Everyone is on the loan train right now. Possibly, every person you meet has an outstanding loan balance or just got their personal loan approval. Your house might be a product of a home loan, or the car your neighbor is driving is currently on a car loan. Wherever you look, loans are involved.
As per the latest data from TransUnion, approximately 20.9 million Americans have an outstanding personal loan. And in the U.S., there’s an increase of 21.4 million to 23.4 million of personal loans being recorded, having an average new personal loan amount of $6,825.
Those numbers are dizzying, but did you know that before you can take out a loan, you need to build a good credit score? What does this imply, and why do you need a credit score?
What Is a Credit Score?
You might be wondering: what is a credit score? Technically, a credit score or a credit rating is a numerical representation of your credibility in paying credit back. The concept of credit scores is simple. The higher your credit rating, the better chances and terms you’ll get in taking out a loan. On the other side, the lower the credit score, the more difficult it would be for you to take out a loan.
Your credit score can be used on all types of loans. This means your credit score influences your chances of fast approval in getting a credit card, car loans, and mortgages.
FICO and VantageScore are the two most popular credit score models that many lenders use in checking your credit rating. They are called an analytic decisioning platform that helps businesses make better decisions, significantly predicting a consumer’s ability to repay a debt on time.
Why Is It Important?
The better question is, why do you need one? And the answer is simple: eventually, you’ll need to file a loan application in the future. If you think otherwise that you can take out a personal loan without a credit score, yes, you probably can. But that is if you’re ready to be charged with expensive interest rates with strict loan terms.

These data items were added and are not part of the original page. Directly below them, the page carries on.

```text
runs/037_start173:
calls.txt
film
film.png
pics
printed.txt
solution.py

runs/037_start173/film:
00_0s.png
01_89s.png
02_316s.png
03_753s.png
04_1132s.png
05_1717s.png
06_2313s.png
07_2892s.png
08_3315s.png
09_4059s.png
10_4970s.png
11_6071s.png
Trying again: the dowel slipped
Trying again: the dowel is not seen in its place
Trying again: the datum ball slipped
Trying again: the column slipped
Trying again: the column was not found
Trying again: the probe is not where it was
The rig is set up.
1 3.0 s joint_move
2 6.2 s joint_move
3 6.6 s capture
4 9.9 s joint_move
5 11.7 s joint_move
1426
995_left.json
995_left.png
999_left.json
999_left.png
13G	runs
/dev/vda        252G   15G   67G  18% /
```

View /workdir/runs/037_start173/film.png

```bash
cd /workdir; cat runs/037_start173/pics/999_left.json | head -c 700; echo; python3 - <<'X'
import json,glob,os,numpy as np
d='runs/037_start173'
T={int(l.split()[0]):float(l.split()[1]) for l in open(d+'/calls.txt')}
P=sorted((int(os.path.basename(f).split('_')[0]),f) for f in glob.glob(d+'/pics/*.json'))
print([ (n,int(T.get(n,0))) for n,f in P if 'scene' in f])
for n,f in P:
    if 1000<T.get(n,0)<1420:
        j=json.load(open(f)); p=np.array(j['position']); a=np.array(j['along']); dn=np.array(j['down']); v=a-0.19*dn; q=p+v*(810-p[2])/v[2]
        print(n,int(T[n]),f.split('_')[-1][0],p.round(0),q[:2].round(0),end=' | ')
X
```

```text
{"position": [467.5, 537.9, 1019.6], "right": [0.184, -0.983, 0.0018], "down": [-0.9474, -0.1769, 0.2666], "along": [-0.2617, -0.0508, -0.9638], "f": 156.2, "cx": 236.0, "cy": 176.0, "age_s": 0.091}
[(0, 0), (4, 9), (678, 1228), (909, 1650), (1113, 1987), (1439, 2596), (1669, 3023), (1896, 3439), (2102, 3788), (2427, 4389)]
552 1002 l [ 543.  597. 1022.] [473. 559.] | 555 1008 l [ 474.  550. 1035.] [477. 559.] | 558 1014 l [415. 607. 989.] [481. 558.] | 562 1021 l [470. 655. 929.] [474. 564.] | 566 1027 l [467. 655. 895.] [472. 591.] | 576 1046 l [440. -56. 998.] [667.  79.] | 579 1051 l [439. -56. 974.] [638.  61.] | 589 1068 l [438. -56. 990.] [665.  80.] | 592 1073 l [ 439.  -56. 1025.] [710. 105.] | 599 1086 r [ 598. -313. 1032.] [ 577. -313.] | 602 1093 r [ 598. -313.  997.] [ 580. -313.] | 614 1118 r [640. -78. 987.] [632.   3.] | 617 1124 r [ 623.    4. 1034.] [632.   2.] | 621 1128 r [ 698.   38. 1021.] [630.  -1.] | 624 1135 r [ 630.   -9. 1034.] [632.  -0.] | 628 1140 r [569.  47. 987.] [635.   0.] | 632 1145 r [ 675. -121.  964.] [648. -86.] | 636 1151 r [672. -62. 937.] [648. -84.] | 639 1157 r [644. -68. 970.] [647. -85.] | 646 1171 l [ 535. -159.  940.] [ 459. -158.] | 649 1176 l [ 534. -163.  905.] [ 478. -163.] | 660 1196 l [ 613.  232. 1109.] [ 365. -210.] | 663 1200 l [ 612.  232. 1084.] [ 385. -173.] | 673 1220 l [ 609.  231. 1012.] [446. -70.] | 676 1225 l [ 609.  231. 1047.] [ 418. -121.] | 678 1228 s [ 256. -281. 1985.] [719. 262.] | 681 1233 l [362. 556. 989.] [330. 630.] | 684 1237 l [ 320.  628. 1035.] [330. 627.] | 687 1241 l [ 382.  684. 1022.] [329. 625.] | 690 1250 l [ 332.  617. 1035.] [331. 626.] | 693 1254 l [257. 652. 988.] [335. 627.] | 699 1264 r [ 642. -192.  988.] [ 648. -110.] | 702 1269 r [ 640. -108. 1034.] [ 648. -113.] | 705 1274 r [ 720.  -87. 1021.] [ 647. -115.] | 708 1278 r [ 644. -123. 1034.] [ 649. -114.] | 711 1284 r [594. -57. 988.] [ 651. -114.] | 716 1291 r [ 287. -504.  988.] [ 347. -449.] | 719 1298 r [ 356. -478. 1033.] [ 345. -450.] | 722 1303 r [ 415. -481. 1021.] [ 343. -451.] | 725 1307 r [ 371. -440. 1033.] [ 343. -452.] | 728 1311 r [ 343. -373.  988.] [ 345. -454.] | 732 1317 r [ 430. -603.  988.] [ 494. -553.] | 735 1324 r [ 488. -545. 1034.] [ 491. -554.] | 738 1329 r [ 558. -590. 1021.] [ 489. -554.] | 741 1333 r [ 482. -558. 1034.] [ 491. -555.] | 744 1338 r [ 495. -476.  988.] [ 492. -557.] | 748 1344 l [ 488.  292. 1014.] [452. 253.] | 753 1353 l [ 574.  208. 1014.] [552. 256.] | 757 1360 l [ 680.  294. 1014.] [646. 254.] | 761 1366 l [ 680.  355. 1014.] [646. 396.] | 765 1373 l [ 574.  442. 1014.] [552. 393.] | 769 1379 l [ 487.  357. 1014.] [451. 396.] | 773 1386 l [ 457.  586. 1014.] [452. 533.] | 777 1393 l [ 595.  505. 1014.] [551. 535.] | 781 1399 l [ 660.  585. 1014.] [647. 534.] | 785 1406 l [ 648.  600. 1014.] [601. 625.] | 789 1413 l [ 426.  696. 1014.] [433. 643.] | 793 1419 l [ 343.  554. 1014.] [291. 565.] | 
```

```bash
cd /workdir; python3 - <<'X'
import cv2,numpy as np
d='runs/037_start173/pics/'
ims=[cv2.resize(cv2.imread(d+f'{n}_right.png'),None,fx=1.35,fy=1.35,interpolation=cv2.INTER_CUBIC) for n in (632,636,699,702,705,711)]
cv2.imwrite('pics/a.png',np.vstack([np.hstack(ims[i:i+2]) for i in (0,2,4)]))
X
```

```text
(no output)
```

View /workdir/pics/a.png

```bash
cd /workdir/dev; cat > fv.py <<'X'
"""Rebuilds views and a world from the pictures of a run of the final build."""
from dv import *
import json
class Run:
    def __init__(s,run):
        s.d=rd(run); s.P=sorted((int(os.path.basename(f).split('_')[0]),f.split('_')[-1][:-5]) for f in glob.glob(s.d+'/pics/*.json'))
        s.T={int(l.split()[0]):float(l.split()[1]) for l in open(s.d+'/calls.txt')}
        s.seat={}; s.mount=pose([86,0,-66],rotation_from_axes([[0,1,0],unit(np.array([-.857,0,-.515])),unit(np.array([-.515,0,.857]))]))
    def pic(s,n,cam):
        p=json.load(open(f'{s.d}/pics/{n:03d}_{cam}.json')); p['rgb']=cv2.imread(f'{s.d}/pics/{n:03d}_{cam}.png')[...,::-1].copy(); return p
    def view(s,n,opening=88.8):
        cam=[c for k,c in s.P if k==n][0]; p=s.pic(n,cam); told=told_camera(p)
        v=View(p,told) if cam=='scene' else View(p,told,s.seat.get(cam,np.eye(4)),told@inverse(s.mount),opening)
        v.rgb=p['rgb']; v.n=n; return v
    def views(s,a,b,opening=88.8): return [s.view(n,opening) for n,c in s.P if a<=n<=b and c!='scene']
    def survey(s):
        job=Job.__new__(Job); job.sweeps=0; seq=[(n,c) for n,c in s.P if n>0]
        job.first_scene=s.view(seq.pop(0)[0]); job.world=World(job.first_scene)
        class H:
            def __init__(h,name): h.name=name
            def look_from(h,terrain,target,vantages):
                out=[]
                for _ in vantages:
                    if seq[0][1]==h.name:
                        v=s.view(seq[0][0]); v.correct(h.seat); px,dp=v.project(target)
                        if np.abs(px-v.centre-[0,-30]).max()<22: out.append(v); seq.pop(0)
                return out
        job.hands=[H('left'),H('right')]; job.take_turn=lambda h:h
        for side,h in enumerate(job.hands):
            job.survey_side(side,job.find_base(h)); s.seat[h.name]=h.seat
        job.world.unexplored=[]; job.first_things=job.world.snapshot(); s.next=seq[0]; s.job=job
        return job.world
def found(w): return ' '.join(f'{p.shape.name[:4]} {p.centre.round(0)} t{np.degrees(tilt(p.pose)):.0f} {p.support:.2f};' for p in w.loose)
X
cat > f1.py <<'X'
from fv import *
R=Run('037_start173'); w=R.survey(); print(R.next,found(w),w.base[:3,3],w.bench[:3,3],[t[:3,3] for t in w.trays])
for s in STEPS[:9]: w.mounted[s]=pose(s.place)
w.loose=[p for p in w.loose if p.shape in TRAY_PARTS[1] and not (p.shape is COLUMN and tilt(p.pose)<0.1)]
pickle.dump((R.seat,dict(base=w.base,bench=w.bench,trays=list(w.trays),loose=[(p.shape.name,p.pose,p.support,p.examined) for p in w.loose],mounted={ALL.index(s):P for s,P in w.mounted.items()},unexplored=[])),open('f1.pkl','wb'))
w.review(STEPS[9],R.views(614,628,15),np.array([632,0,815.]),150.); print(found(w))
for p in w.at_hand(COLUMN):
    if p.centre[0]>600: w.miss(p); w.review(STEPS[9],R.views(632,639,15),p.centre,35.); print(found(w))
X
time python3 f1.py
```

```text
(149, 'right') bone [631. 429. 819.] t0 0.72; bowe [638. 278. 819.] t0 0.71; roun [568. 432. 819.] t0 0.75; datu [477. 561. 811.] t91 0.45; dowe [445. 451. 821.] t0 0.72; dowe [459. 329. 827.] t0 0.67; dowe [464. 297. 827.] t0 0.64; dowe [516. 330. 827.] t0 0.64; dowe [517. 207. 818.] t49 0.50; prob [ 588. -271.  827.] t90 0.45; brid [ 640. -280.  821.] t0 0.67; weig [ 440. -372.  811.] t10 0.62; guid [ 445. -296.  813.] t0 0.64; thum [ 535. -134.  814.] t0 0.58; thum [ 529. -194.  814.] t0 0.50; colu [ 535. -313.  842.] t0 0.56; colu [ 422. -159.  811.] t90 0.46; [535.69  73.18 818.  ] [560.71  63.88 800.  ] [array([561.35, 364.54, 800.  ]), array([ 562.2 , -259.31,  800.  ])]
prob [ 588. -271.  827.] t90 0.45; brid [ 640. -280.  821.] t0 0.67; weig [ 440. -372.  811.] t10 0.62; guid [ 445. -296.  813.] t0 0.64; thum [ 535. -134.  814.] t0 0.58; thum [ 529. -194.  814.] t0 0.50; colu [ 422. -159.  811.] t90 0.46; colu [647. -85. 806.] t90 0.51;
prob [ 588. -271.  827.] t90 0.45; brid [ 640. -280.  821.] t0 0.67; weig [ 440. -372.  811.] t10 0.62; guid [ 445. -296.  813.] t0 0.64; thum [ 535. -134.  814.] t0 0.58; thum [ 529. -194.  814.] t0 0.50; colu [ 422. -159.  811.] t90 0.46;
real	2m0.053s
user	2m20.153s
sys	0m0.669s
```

So, if you’re not ready to take that on, you need to start building your credit score. Building a credit score is easy, though, as there are many ways to start it from scratch. However, it’s important to emphasize that building and maintaining a good credit score is important for financial health. It can help you unlock many saving benefits, enjoy better loan terms, and access loans with favorable terms.
What Makes Up a Credit Score?
This is an essential aspect of getting to know your credit score. By learning and understanding this, you’ll know what comprises it. Five factors make up your credit score. They are the following:
Payment History: 35%
Payment history makes up a more significant percentage since it will tell the lender if you’re a good payer or not. Your payment history will be reported to credit bureaus, and it will reflect in your credit score. Any late payments will be recorded, how late the payments are, and the event’s frequency.
Amounts Owed: 30%
Maintaining a low credit card balance is good for your credit score. This is very important since it will show that you keep your credit card utilization ratio at a low rate, which means you’re managing your expenses properly so it won’t hit your maximum allowable borrowing limit.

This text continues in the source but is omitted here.